Herbal oils are commonly used for massage, skin creams, salves, sunbathing oils, etc… They are for external use and generally keep up to 1 year in a cool dark place. Whether you choose the hot or cold infusion method mainly depends on the herb you are infusing.
Cold Infusion Cold infusions are good for herbs that lose their qualities when heated. Generally, most flowers fall into this category as do some soft roots (mostly roots containing mucous). Pack your jar tightly with herbs and cover completely with your oil. Put the lid on and leave in the sun (windowsill, greenhouse, etc…) for 2-3 weeks.Place cheesecloth over a new jar and pour your mixture into it. Then squeeze the oil through the bag (you can just pick it up and squeeze over the jar).
Pack your jar tightly with herbs again (same kind as before) and pour your now infused oil over them. Cover and leave in the sun again for 2-3 weeks. Strain again and you’re done and ready to store your cold infused oil.*Cold pressed oil is produced with very low heat. Oils manufactured with higher heats have degraded flavor, color and nutritional value. Cold pressed oils tend to be more expensive as the higher heat methods produce more oil.
Cold Infusion: Jar, enough herb (usually flower heads) to pack your jar and 4-5 cups of cold pressed oil* (depending on the size of your jar).
Hot Infusion: Jar, about 9 ounces (250 g) dry herb or 26.5 ounces (750 g) fresh herb and 2 cups (500 ml) oil (sunflower oil is commonly used, as is olive oil).

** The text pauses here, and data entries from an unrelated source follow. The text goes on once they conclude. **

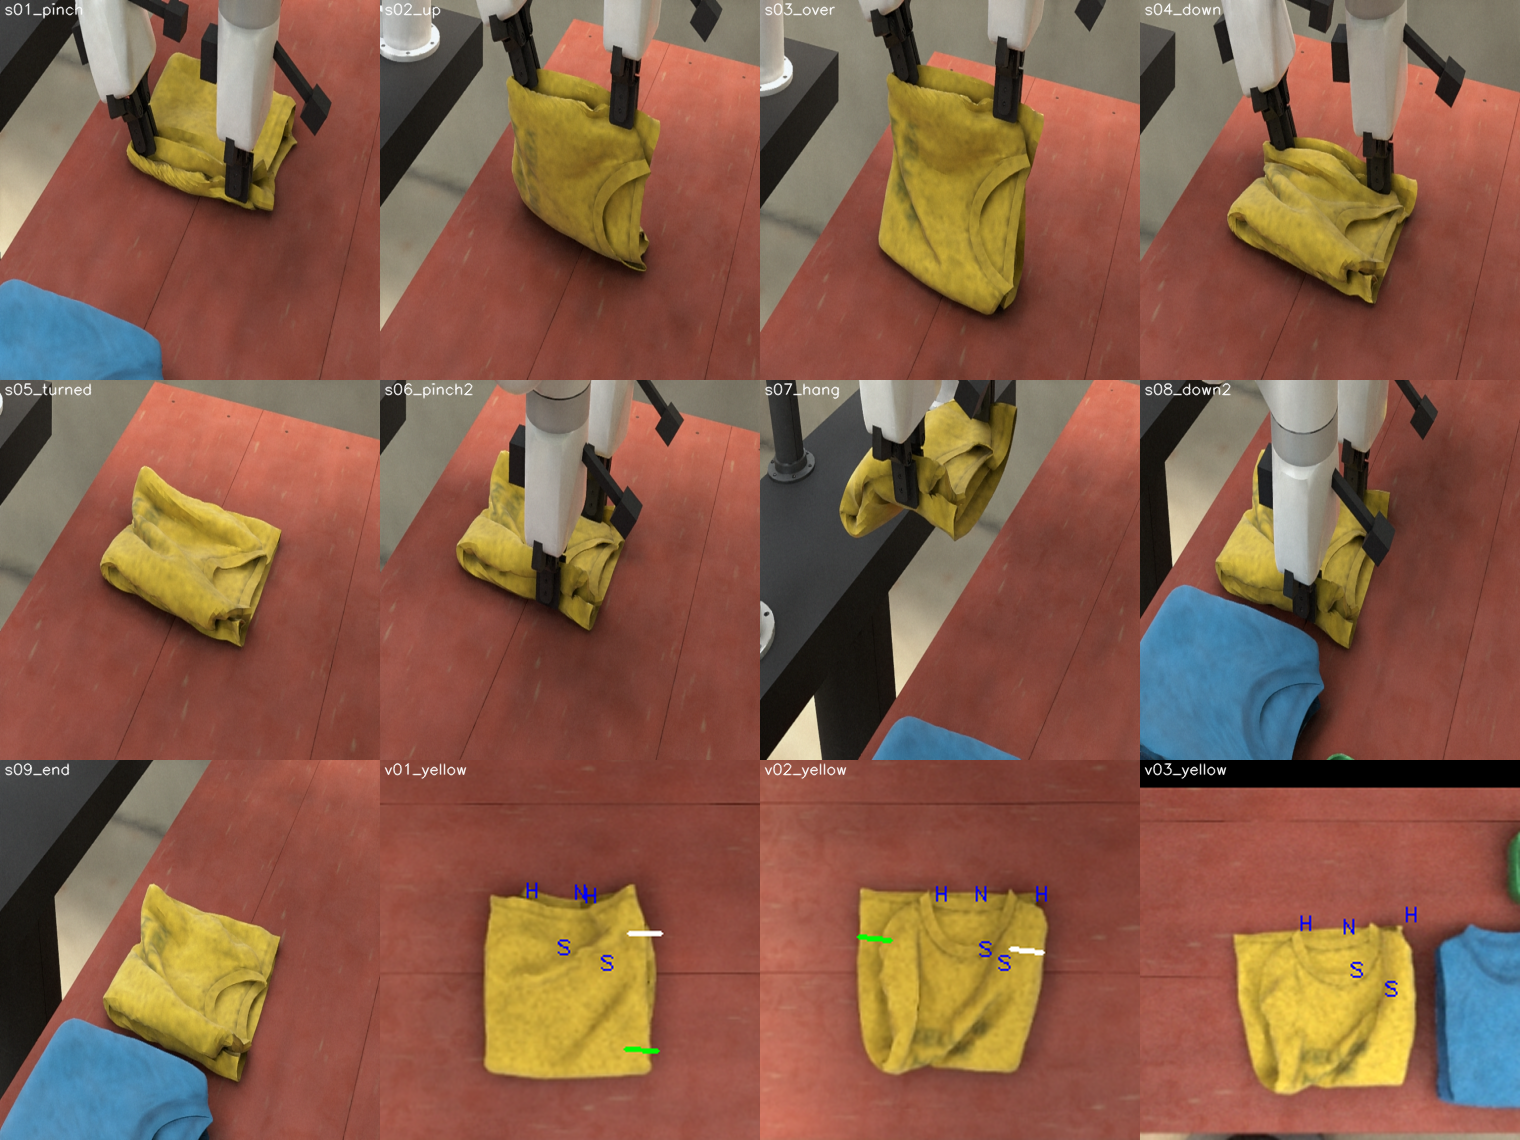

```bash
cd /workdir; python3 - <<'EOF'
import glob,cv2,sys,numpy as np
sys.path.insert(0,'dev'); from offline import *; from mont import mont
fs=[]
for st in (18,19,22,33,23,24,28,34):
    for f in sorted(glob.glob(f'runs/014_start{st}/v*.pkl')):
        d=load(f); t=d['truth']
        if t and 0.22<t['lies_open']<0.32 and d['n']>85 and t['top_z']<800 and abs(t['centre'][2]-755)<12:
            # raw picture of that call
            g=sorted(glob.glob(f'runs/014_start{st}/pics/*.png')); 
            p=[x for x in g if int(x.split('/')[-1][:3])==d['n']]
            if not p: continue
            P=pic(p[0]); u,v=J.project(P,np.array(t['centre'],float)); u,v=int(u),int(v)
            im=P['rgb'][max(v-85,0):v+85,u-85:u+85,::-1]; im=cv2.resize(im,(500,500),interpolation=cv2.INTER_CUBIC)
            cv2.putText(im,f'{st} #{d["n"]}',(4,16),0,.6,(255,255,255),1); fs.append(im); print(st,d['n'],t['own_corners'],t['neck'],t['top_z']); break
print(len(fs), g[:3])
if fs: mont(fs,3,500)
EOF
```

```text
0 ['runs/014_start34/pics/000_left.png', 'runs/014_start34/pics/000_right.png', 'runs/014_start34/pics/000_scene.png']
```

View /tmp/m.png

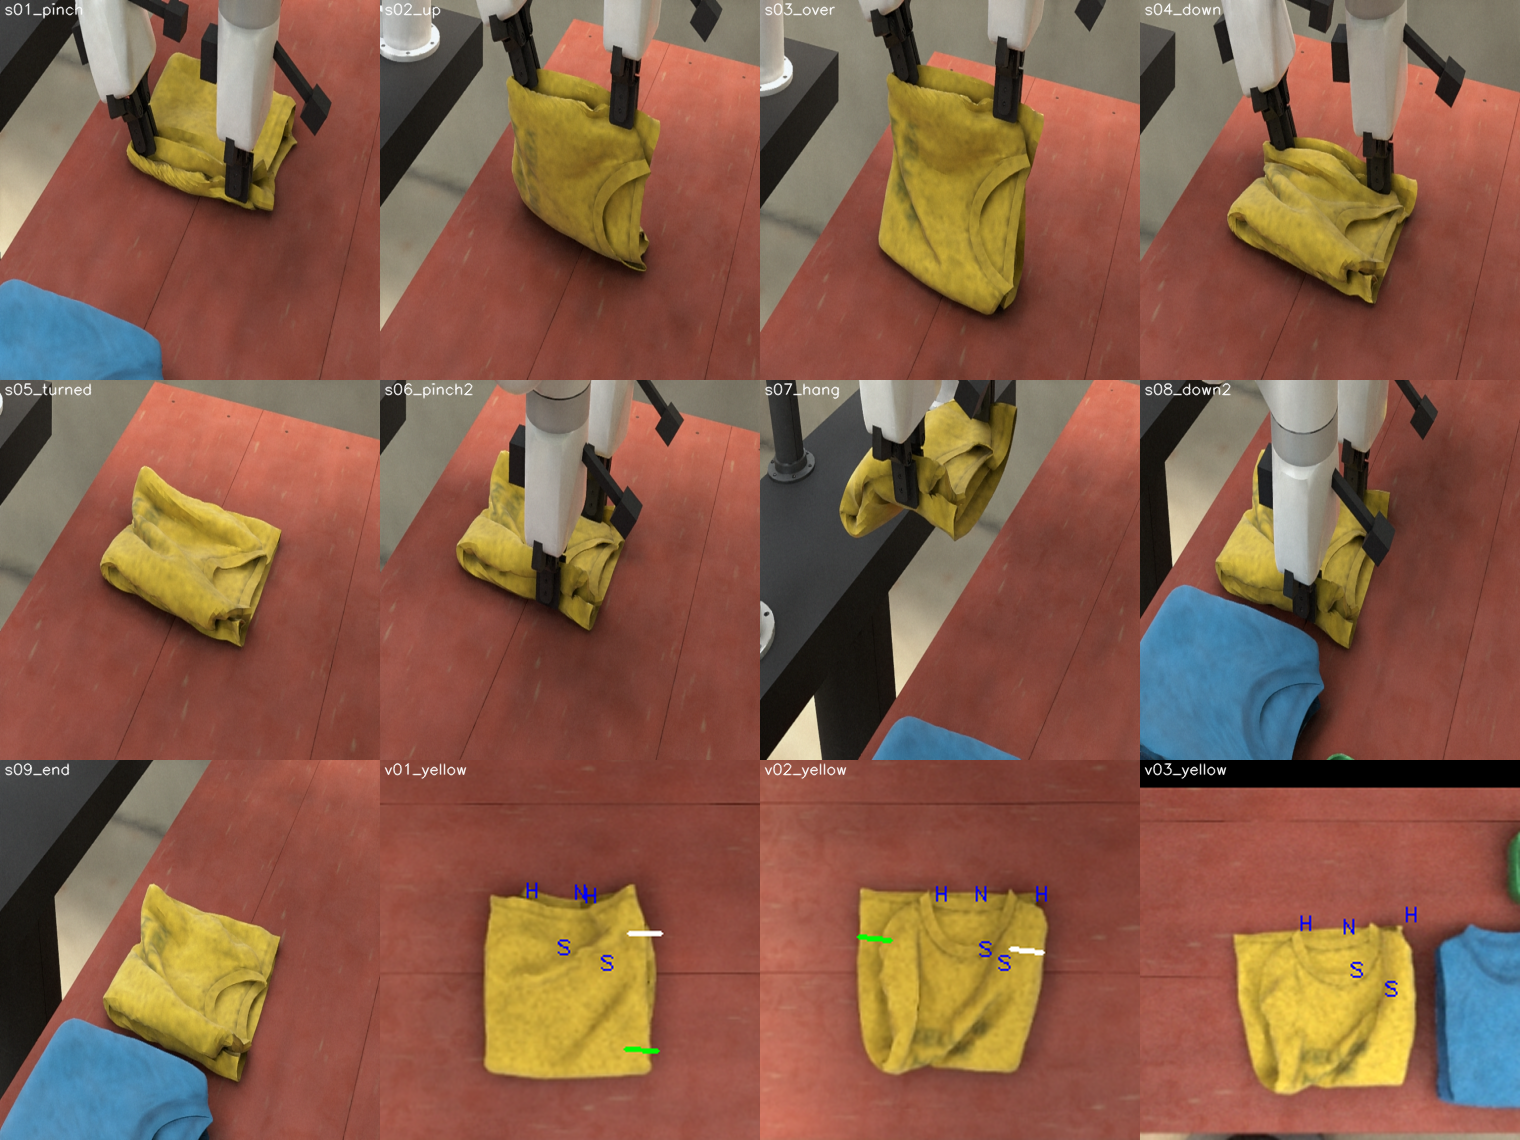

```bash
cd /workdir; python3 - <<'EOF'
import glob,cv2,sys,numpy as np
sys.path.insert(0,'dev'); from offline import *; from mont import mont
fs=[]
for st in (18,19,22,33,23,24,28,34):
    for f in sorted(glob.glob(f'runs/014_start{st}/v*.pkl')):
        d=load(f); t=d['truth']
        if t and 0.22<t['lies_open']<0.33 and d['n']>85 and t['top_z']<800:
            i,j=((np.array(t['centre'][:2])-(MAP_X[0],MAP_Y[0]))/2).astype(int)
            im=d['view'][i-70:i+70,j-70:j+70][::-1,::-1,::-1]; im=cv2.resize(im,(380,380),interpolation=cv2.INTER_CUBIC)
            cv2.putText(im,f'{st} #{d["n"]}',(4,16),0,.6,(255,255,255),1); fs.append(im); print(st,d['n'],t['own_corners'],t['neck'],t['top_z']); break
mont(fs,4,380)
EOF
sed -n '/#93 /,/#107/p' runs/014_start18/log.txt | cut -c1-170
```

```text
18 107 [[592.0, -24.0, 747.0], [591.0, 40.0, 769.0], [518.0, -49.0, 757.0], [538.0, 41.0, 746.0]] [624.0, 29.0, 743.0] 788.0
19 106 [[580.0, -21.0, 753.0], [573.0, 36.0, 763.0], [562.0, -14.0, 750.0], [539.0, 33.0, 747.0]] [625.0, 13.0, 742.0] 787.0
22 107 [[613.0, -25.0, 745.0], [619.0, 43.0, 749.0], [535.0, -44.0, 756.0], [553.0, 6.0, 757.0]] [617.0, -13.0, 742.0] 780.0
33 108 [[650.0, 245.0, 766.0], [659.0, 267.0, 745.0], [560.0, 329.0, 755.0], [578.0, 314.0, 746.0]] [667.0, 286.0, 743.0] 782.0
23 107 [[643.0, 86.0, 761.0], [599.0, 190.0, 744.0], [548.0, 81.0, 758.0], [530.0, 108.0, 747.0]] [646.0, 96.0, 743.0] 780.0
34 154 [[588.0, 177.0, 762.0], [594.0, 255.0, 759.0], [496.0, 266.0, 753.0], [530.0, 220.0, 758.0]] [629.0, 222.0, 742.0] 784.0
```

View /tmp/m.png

Hot Infusion Hot infusions are used for herbs that need some heat to help them release their properties into the oil. Most roots fall into this category as do some fruits (hard dry berries for example). Leaves can be infused with the hot or cold infusion method based on how delicate they are. The more delicate, the more likely you will want to use cold infusion.Place your herb and oil into the top of a double boiler or in a glass bowl that will sit over a pan of boiling water. Heat the mixture gently for about 3 hours. You will want to gently stir occasionally as well. Place cheesecloth over your wine press and pour your mixture in. (You can secure the cheesecloth with string or a rubber band). Press your mixture and strain the oil into a jar. Store in glass airtight jars.